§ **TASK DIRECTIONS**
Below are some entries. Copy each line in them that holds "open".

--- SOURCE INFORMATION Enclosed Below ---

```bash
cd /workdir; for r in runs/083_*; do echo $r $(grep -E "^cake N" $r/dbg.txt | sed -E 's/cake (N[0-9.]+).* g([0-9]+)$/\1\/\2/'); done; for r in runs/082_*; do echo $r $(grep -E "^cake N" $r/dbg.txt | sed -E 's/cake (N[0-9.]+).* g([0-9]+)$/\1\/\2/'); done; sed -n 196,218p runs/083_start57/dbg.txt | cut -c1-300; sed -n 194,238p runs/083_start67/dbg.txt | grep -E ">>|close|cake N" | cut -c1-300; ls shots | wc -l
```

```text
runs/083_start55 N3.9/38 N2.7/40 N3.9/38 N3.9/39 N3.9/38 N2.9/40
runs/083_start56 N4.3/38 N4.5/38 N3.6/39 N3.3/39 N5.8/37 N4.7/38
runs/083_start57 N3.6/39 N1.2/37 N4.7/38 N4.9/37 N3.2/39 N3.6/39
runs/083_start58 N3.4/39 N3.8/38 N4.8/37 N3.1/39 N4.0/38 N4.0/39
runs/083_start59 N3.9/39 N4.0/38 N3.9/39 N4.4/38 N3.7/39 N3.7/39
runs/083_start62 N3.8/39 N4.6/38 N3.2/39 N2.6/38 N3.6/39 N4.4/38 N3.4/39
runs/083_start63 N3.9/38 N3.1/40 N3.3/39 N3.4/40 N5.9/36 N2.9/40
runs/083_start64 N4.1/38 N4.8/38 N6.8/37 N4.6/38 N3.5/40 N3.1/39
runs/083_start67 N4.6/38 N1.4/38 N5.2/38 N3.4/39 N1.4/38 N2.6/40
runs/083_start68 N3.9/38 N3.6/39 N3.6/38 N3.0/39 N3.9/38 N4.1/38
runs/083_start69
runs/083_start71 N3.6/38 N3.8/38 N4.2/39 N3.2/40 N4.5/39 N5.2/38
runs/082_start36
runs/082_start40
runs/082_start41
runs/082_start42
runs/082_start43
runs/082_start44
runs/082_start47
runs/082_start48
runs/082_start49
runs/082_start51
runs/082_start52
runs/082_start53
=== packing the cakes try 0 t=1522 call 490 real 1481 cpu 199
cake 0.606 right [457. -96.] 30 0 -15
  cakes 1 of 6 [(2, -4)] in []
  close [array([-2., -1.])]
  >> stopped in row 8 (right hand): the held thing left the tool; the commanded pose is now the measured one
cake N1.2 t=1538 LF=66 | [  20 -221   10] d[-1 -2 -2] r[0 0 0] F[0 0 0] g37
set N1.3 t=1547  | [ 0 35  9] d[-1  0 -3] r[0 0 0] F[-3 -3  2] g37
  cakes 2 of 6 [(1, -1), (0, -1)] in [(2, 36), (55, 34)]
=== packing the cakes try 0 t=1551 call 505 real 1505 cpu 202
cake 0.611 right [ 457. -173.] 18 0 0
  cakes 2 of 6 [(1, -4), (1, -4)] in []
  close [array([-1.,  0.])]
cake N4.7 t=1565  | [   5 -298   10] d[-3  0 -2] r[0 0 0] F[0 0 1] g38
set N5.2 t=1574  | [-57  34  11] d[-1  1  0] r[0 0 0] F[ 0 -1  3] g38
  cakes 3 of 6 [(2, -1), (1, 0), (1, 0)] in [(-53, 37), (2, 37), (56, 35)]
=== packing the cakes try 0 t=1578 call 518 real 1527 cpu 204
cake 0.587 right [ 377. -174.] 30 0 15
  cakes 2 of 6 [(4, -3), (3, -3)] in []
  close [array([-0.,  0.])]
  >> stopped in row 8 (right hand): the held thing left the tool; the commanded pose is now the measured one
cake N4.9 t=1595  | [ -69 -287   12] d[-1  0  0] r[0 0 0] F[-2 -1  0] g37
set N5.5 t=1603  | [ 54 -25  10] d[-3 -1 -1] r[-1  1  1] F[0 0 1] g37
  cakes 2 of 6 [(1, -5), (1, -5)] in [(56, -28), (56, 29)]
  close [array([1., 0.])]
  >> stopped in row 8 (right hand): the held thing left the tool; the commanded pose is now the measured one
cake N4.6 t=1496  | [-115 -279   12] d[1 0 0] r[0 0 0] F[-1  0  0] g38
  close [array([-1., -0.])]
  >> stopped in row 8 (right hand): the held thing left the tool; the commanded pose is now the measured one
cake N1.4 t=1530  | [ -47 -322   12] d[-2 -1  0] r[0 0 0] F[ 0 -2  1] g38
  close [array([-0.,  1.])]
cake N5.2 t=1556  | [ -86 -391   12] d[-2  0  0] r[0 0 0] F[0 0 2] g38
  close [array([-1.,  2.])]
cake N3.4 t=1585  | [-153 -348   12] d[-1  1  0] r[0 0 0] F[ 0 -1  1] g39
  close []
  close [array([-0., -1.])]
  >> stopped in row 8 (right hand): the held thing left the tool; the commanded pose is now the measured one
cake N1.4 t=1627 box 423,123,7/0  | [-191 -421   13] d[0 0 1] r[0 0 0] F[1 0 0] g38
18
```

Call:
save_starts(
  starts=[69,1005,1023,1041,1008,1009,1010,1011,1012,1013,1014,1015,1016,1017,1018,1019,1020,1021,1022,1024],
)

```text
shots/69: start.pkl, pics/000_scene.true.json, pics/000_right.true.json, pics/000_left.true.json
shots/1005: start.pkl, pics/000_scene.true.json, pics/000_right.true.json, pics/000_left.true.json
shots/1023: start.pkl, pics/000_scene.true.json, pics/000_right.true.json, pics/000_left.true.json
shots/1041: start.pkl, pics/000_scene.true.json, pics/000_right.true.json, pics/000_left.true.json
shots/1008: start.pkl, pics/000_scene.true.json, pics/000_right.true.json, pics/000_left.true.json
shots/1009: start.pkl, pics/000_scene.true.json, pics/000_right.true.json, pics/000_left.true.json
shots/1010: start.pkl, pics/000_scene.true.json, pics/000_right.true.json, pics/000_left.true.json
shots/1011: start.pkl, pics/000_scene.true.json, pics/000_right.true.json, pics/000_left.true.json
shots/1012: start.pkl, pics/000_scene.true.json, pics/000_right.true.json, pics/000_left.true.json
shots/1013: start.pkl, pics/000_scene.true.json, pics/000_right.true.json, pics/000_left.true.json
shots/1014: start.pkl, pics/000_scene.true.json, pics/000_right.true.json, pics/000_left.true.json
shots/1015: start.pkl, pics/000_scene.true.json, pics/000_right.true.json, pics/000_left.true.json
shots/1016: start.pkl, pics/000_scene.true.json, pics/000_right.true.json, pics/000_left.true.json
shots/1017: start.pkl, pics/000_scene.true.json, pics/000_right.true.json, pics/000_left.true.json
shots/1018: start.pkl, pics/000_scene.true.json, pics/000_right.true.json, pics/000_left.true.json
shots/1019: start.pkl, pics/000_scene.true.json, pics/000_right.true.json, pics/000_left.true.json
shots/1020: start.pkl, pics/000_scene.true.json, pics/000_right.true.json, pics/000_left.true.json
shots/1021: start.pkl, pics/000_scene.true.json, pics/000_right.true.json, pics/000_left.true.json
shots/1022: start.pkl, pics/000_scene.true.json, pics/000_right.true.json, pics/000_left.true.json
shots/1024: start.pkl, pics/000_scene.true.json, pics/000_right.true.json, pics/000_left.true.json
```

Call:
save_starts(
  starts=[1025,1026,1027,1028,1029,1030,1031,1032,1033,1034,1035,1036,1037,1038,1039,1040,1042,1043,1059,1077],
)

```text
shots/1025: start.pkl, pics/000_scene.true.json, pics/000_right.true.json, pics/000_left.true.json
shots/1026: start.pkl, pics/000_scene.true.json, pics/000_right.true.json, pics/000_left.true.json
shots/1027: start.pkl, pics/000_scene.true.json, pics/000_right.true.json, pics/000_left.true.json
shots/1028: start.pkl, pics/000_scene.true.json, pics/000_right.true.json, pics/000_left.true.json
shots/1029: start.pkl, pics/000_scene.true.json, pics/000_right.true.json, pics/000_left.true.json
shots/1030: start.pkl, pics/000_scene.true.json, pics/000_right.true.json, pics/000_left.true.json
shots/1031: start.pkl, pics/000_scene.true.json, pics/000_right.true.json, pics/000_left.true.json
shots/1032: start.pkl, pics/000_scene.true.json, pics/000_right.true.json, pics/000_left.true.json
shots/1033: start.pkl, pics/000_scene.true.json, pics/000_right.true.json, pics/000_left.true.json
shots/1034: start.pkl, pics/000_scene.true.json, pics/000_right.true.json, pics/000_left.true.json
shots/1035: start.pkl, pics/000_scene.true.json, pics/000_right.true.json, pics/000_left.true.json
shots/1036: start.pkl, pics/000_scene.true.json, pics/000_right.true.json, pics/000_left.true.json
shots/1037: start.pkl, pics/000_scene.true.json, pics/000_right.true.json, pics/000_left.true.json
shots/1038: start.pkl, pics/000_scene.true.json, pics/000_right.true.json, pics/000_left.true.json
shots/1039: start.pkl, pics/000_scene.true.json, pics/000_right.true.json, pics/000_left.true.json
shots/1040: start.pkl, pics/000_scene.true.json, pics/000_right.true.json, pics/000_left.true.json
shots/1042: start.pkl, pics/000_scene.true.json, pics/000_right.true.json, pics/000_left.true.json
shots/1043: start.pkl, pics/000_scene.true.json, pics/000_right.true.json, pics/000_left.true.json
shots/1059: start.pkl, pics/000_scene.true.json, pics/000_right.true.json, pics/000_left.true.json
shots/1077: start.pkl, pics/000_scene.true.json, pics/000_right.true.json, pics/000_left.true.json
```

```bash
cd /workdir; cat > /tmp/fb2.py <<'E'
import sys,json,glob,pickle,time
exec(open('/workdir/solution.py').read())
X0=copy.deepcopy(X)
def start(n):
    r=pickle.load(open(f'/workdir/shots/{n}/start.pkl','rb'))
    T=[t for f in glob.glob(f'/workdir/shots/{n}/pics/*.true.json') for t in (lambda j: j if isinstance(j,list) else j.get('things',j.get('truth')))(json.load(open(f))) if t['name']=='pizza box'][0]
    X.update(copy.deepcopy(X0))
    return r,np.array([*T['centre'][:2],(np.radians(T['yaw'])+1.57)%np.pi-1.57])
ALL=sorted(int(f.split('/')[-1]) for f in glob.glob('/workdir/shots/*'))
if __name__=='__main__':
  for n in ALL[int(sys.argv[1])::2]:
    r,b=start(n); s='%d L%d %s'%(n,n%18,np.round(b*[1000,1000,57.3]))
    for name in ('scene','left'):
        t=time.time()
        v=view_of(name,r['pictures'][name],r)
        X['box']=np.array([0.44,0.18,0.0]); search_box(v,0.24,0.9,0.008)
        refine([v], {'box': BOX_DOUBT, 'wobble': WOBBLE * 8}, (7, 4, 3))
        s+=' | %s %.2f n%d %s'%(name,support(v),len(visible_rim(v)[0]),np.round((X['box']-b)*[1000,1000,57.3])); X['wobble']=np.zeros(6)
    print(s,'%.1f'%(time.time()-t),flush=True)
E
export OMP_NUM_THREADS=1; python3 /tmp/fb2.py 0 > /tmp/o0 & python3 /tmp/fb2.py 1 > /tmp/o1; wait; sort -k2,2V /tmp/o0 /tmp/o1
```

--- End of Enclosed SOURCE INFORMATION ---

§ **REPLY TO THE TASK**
exec(open('/workdir/solution.py').read())
    r=pickle.load(open(f'/workdir/shots/{n}/start.pkl','rb'))
    T=[t for f in glob.glob(f'/workdir/shots/{n}/pics/*.true.json') for t in (lambda j: j if isinstance(j,list) else j.get('things',j.get('truth')))(json.load(open(f))) if t['name']=='pizza box'][0]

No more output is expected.